Lo leí en la prensa (El País, domingo, 1 de diciembre), que la ciudad, a tiro de honda del Vesubio y,
a donde llegan las brisas del mar de Ulises, se cae, a pedazos, por abandono,
robo, desidia, pillaje y toda la corruptela que la poca vergüenza humana es
capaz de atesorar con avaricia.
El año 79 el Vesubio arrasó las ciudades de Pompeya y
Herculano. La proximidad del volcán y, otras cosas unidas a una erupción casi imprevista,
se las llevó por delante. Aquello - contra la naturaleza no ha nada que hacer-
parece que fue lo que tenía que venir.
Lo de ahora acontece por otros motivos. Hablar de la clase
política y sindical de otro país cuando, en el nuestro, tenemos la abundancia
de cosecha que se nos ofrece pues como que no. Si aquí somos ya maestros; allí,
doctores.
Recuerdo el último viaje a Pompeya. Nos levantaron de
madrugada. Mes de julio; calor agobiante. Cientos de autocares esperaban cita.

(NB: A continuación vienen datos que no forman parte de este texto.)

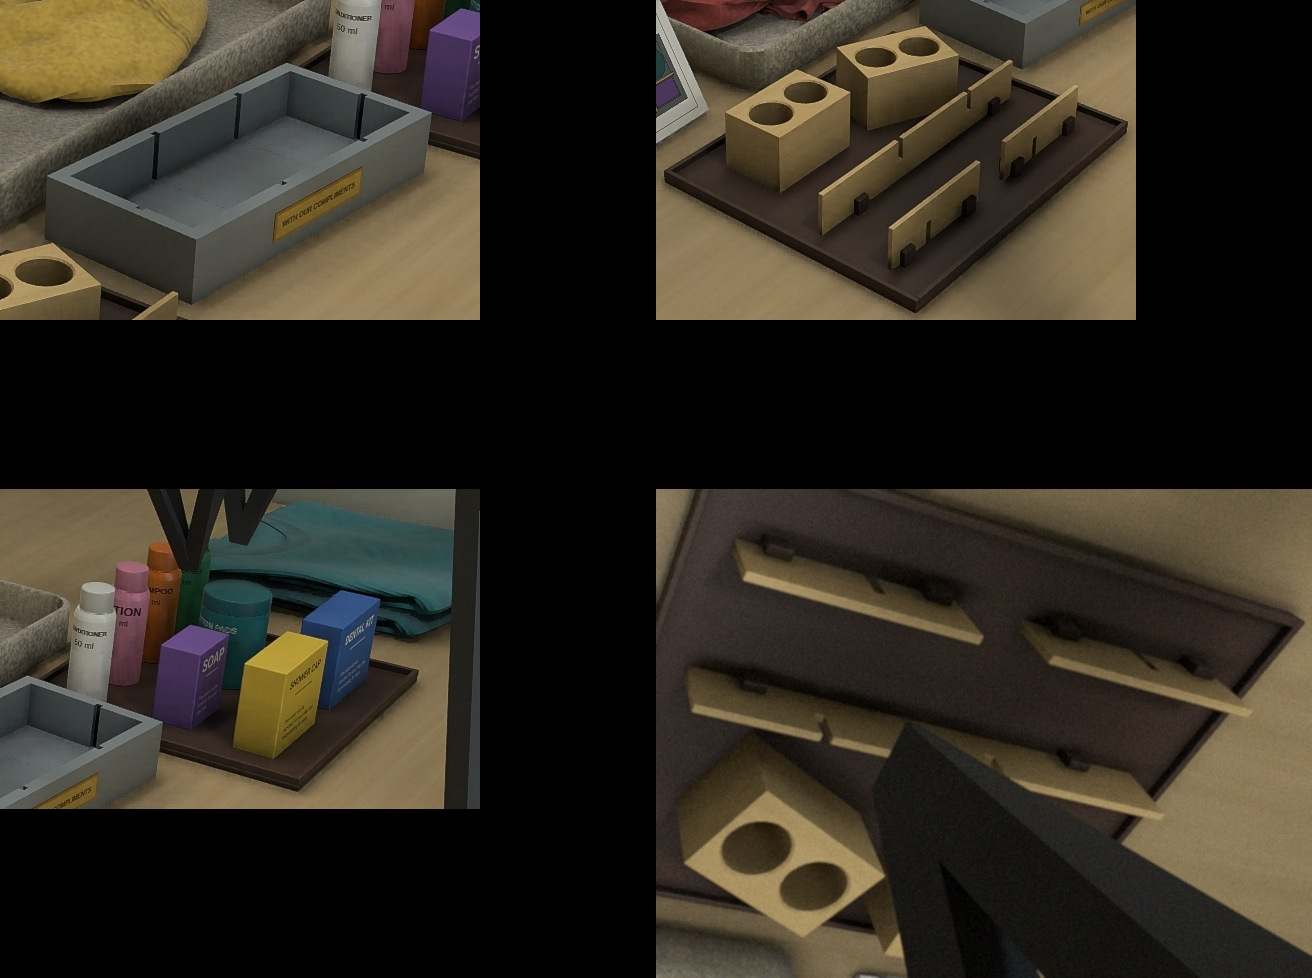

Colas que no avanzaban: turistas y más turistas. Me meto que muchos no tenían
ni la más remota idea de donde estaban. Daba lo mismo. Una foto y, luego,
contarlo.
Pompeya estaba - y está - frente a Capri. Por su mar, de
aguas azules y muy profundas, Ulises pidió que lo atasen al mástil del barco
para no escuchar los cantos de las sirenas que adormecían a los marineros y los
llevaban a la muerte.
Ahora, a Pompeya, la arrastra hacia la muerte de la
destrucción otro canto. El que proporciona el dinero. Es más pernicioso, más
avieso y con más mala leche, mucha más que el Vesubio. Al tiempo.